Dany Nicolas, BLAMM et Yohann Francoz, trois artistes du Québec, ont collaboré pour une petite tournée à travers la province. Alors que leurs styles sont assez variés, leur écriture et la façon dont ils voient la vie avec humour se retrouvent.
Pour cette tournée, ils ont partagé leurs chansons d’une manière spontanée, l’instrumentation étant plus intime et influencée par la touche de chacun. Par exemple, pour leur dernier spectacle, à la Librairie Saint-Jean-Baptiste, à Québec, ils étaient complètement acoustiques sans micro, quelque chose qui n’est pas toujours le cas. Dany Nicolas a joué de la contrebasse, BLAMM a joué de la trompette et Yohann Francoz a joué de la guitare et du violon. Pour leurs propres chansons, ils chantaient avec une guitare (guitare ténor pour BLAMM) à la main. À la fin du show, Dany Nicolas a demandé aux spectateurs de choisir une chanson. C’était Coups d’pied au cœur, qui était interprété avec des solos improvisés de BLAMM à la trompette, ainsi que les voix chaleureuses des gens dans la petite salle.

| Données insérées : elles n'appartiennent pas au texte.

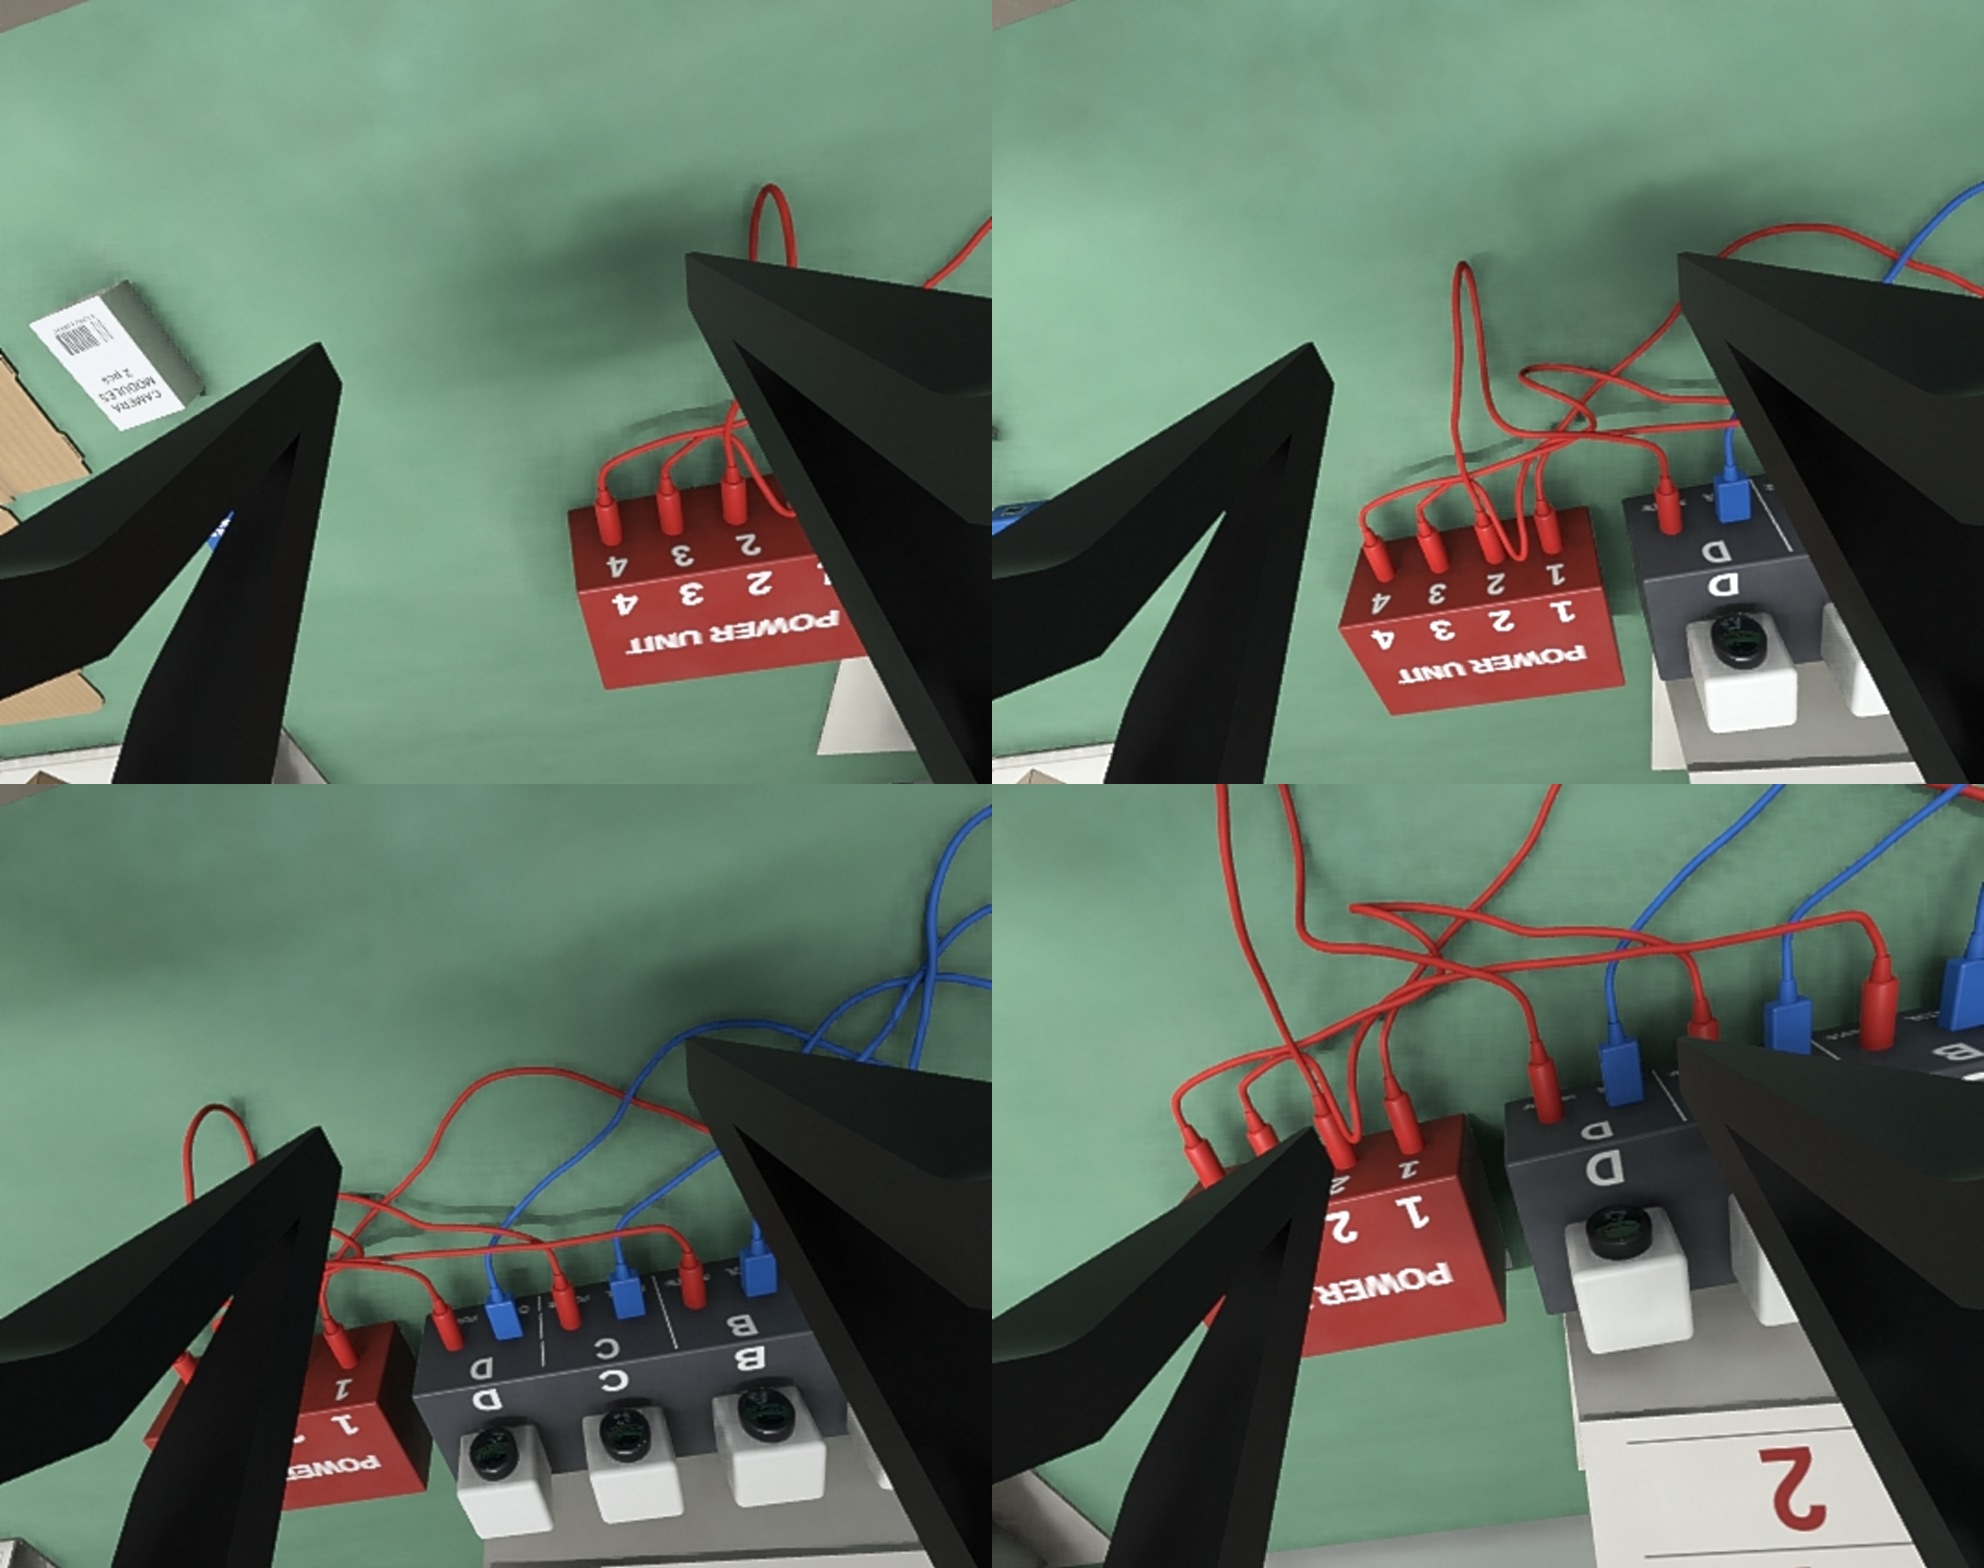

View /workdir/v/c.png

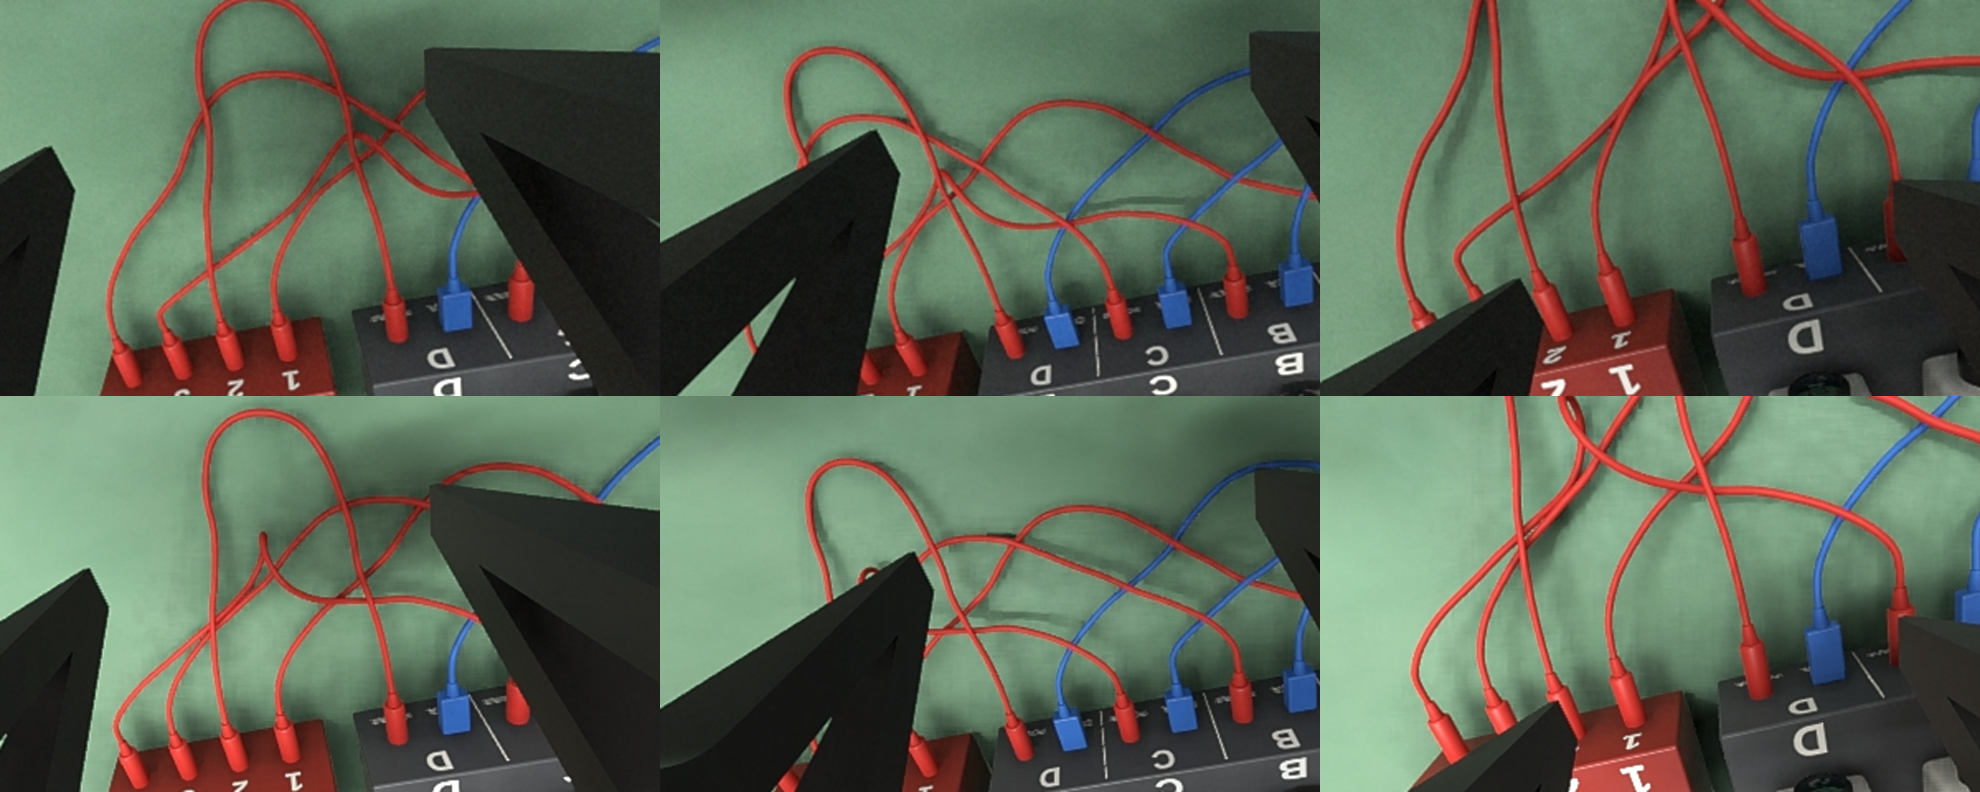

Le résultat de ce trio et de cette tournée est une belle opportunité de découvrir ces artistes. Ou, si les gens aux spectacles connaissaient déjà les chansons originales, découvrir davantage ce qu’ils peuvent faire avec la musique.
On a parlé avec Dany Nicolas, BLAMM et Yohann Francoz avant leur spectacle à la Librairie Saint-Jean-Baptiste de Québec, le 22 août dernier, pour en savoir plus sur le projet et la tournée qui vient de se terminer.


Pourriez-vous vous présenter et parler de votre approche de la musique? Même si vos styles sont un peu différents, les textes et les narratives font une grande partie de vos chansons.
BLAMM: Je fais des chansons originales, mais mon background est beaucoup dans le jazz traditionnel de La Nouvelle-Orléans et un peu dans la musique d’Europe de l’Ouest. Dans les textes, c’est très québécois avec beaucoup d’anecdotes qui mélangent le banal avec la poésie.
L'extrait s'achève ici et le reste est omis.